The Paris prosecutor opened a preliminary investigation into a former French environment minister over a series of accusations made against him in a recent broadcast investigation.
At least six women have accused ecologist Nicolas Hulot of actions ranging from sexual assault to rape. Three of them described his actions in a November 25 France 2 programme Envoyé spéciale.
Hulot has denied wrongdoing, stating the women's claims are false.
Following the special broadcast, the Paris prosecutor's office "opened today a preliminary investigation of the counts of rape and sexual assault," said prosecutor Laure Beccuau in a statement.
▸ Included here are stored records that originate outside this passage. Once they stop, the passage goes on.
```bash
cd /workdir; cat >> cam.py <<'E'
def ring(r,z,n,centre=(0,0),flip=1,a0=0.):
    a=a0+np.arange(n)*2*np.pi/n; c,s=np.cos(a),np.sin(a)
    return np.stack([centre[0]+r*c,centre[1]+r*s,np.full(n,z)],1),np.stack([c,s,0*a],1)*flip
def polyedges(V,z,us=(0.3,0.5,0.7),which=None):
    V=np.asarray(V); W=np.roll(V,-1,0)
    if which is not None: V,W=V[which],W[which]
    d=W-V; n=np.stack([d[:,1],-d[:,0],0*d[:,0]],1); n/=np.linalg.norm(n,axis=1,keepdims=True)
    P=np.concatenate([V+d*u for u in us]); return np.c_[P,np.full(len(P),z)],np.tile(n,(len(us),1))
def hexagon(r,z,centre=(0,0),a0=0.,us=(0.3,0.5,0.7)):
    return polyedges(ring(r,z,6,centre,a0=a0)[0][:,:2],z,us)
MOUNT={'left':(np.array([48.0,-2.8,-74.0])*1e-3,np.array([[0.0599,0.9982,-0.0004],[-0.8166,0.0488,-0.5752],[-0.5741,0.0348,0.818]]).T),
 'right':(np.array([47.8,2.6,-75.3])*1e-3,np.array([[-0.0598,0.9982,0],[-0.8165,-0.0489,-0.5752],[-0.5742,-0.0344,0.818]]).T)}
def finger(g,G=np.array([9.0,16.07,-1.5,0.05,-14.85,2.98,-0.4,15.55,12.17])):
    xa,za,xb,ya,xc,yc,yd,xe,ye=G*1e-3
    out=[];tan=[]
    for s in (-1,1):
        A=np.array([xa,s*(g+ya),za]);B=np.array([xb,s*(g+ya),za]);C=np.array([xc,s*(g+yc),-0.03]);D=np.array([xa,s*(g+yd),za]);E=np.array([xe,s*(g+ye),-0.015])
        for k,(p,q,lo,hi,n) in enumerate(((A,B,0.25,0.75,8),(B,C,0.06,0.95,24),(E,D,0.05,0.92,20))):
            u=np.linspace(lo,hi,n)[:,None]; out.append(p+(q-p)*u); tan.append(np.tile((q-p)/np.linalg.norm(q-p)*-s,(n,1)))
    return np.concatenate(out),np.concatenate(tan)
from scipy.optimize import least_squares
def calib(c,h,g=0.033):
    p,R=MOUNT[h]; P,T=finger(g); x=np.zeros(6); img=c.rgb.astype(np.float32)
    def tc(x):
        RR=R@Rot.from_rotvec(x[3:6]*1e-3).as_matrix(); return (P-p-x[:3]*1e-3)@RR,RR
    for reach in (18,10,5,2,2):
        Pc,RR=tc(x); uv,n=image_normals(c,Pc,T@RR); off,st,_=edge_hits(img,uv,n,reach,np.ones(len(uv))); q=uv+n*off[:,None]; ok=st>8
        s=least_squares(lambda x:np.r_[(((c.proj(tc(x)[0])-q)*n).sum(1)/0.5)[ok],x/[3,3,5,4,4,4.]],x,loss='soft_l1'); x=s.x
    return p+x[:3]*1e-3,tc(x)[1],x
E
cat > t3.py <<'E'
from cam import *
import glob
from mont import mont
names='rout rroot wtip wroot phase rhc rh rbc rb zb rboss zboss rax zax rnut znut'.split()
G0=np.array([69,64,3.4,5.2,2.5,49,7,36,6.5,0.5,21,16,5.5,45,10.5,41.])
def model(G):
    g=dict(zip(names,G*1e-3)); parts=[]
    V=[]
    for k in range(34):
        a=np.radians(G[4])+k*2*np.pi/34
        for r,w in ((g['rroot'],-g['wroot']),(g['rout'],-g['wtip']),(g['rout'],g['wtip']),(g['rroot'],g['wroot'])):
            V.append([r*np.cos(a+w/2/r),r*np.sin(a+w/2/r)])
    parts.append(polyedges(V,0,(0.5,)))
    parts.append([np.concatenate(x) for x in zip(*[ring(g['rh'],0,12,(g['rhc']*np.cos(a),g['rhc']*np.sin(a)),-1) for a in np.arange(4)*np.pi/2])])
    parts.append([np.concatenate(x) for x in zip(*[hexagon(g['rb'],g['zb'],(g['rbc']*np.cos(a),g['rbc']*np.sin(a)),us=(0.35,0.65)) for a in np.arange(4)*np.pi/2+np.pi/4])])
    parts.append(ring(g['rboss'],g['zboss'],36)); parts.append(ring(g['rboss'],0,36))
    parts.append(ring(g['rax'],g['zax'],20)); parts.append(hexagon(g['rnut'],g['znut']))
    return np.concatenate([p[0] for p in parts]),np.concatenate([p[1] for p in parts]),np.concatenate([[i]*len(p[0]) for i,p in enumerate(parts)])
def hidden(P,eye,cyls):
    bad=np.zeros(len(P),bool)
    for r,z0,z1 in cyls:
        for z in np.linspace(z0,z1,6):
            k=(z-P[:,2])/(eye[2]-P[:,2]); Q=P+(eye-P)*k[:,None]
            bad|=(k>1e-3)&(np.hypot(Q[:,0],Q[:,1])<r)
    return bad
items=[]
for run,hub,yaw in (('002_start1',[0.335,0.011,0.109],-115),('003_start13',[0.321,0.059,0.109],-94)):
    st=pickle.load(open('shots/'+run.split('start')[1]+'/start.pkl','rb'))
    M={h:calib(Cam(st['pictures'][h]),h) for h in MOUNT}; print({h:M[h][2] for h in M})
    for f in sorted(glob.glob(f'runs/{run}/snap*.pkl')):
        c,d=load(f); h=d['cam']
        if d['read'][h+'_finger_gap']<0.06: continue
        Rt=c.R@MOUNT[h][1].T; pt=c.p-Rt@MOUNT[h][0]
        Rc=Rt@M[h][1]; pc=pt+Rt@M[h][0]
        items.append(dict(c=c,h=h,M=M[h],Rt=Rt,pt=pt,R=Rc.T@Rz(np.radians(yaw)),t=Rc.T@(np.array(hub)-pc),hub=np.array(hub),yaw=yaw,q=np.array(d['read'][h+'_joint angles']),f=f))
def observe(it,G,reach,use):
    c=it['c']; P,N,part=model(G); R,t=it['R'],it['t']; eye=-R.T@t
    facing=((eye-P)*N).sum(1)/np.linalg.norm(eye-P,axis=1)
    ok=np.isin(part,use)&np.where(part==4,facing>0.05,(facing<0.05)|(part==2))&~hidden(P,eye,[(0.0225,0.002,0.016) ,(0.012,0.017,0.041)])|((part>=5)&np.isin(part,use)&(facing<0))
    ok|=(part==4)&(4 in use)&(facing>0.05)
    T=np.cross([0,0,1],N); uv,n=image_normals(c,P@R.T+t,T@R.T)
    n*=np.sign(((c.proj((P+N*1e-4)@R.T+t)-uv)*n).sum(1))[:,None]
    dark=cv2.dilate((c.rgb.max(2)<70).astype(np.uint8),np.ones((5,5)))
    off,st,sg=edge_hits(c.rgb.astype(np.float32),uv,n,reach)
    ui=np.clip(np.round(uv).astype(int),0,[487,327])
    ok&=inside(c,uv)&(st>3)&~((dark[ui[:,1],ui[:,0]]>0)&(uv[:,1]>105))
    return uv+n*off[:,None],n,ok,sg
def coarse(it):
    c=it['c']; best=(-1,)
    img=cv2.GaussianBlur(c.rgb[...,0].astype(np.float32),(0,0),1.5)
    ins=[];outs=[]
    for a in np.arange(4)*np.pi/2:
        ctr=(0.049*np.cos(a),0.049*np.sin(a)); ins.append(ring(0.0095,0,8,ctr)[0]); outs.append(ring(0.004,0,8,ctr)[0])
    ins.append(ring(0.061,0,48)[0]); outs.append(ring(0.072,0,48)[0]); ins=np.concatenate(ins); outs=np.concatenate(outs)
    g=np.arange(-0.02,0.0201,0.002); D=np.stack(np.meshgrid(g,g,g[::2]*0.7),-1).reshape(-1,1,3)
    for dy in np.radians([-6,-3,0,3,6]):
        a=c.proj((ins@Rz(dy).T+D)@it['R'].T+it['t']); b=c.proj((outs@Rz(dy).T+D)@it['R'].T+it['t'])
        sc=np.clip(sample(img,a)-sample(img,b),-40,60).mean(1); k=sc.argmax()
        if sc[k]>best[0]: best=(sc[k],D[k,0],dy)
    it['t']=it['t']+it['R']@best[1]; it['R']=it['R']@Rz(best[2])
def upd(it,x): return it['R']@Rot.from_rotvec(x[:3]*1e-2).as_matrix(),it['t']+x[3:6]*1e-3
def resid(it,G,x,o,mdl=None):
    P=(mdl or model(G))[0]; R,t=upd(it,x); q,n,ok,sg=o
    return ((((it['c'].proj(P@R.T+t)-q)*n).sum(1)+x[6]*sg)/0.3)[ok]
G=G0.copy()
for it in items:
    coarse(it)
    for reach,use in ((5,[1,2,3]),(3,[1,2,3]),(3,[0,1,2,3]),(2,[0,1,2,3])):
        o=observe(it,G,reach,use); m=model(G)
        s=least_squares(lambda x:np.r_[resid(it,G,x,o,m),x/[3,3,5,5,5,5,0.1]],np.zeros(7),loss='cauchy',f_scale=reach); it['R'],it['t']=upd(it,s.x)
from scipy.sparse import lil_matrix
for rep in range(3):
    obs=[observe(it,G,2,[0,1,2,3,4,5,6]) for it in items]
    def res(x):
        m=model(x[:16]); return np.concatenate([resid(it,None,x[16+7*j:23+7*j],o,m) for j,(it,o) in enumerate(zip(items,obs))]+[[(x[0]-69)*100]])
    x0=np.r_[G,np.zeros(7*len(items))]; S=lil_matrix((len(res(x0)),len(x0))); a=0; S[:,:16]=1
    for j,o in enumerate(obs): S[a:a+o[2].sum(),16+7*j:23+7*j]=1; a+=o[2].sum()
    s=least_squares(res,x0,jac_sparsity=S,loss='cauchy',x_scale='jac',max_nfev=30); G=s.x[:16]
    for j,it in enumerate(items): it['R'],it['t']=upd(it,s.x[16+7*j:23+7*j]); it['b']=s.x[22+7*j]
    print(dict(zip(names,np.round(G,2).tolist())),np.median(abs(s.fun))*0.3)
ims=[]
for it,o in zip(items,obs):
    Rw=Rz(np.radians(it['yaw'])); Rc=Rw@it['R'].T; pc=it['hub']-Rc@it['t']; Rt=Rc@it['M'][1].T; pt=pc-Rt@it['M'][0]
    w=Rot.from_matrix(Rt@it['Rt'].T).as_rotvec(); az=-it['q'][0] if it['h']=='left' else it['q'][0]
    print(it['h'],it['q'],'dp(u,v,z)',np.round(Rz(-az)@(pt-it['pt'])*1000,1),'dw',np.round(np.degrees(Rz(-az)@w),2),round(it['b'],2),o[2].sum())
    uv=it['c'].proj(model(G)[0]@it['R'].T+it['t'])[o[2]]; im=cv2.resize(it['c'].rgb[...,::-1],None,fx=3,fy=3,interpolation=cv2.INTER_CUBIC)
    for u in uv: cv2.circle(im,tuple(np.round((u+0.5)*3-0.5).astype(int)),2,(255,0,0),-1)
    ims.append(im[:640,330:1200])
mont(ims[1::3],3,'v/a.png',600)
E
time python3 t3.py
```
The investigation will determine if the facts "characterise a criminal offence and whether, in view of the timing, the statute of limitations for public action has passed."
The prosecutor often opens investigations into accusations of sexual violence against minors even if the statute of limitations has run out.
One of the women who spoke out against Hulot was just 16 when she says Hulot sexually assaulted her in 1989 after she participated in a radio show with him. Back then, he was a well-known journalist.
Hulot told BFM-TV ahead of the broadcast of the one-hour special investigation that "in the world we live in, being innocent no longer allows us to sleep peacefully."
"I did not commit these acts. These claims are purely false," he added, stating that there was no proof because the statute of limitations had run out on the events.
The France 2 broadcast also highlighted a 2008 rape complaint against the former minister made by the granddaughter of French President François Mitterrand, 11 years after she claims Hulot raped her.
A French magazine reported the complaint in 2018 when Hulot was still environment minister in Emmanuel Macron's government.